Tabby slid away from him in embarrassment. “Sorry.”
He said nothing.
“You know, about Jess,” she added.
“Right.”
She hugged herself tightly, as if the air had grown cold. She stared out at the water. She bit her lower lip and looked upset with herself. “I still miss Nina.”
“I know. I still miss Katie, too.”
“Sometimes I need a girlfriend to talk to about things.”
“Sure.”
Tabby shivered. “Cutter’s out there looking for someone new, isn’t he?”
“That’s what I’m trying to find out.”
“It’s some girl just like Nina,” she went on. “She has no idea. I hate that.”
“Me, too.”
She shook her head. “I guess you’re right, it’s better not to know the future. Not if you can’t change it. I mean, what if it were me this time instead of some stranger?”
“It’s not,” Frost said.
Tabby stood up again, and he noticed that she wouldn’t look him in the eyes. “Are you sure? If I spun the wheel right now, how many days would I have left?”
Rudy climbed down from the top deck of the tour bus at the vista point on the Sausalito side of the Golden Gate Bridge. His cheeks were windburned from the cold. He had his jacket zipped up. He wore sunglasses and a Chicago Cubs baseball cap that he’d picked up on the Wharf.
Outside the bus, white morning fog poured down from the bridge toward the water like overflowing cotton candy. The city on the other side of the bay looked as if it were floating on top of a cloud. Behind him, the green hills were bathed in sunshine. He was part of a crowd of tourists, all of them with phones and cameras snapping pictures of the view.
Rudy made sure he was out of the camera angles. He didn’t want any record that he’d been here.
The tour guide, who narrated the city’s history as the bus went to each hop-on, hop-off stop, texted on his phone with his thumbs. He was on a break, waiting for the bus to continue its route. The man was in his thirties, with gold studs in both nostrils and a beret over his rainbow-colored hair. He wore a leather jacket decorated with chains.
“What a view,” Rudy said.
“To a kill,” the guide replied without looking up from his phone.

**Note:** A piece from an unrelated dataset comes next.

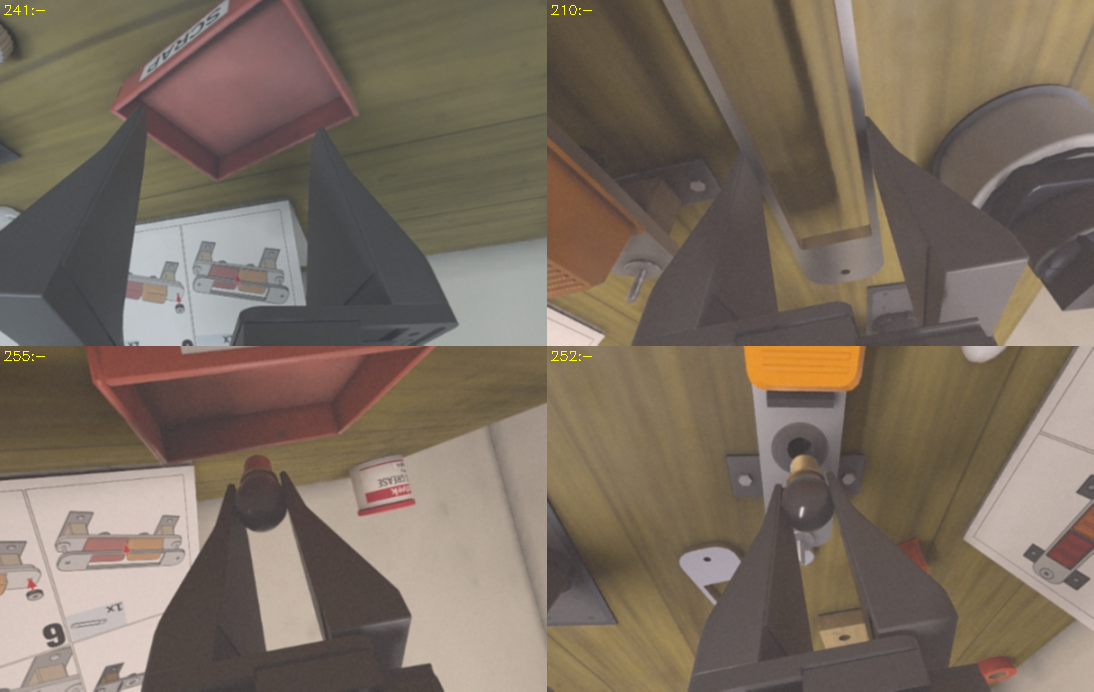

Rudy recoiled. It took him a moment to realize the guide was simply echoing a James Bond movie, and then he laughed. He stayed in profile, so the guide didn’t have a chance to see his face straight on. “I just wanted to tell you that you do a great job with the narration.”
“Thanks.”
“I take these bus tours in all the cities I visit,” Rudy said, “but some of the guides aren’t great at telling stories. It’s more like, here’s this building, here’s that building. Here in Frisco, you guys always make the place come to life.”
He watched the guide wince at the term Frisco , but the man made no effort to correct him. Instead, the man pointed at Rudy’s blue hat. “So you’re from Chicago?”
“Yeah. Out in the suburbs.”
“What do you do?”
Rudy was prepared with a lie. “I sell wholesale furnace replacement parts. Not too exciting.”
The guide shrugged. “Hey, we all have to do something.”
“Yeah. Have you been giving these tours for a while?”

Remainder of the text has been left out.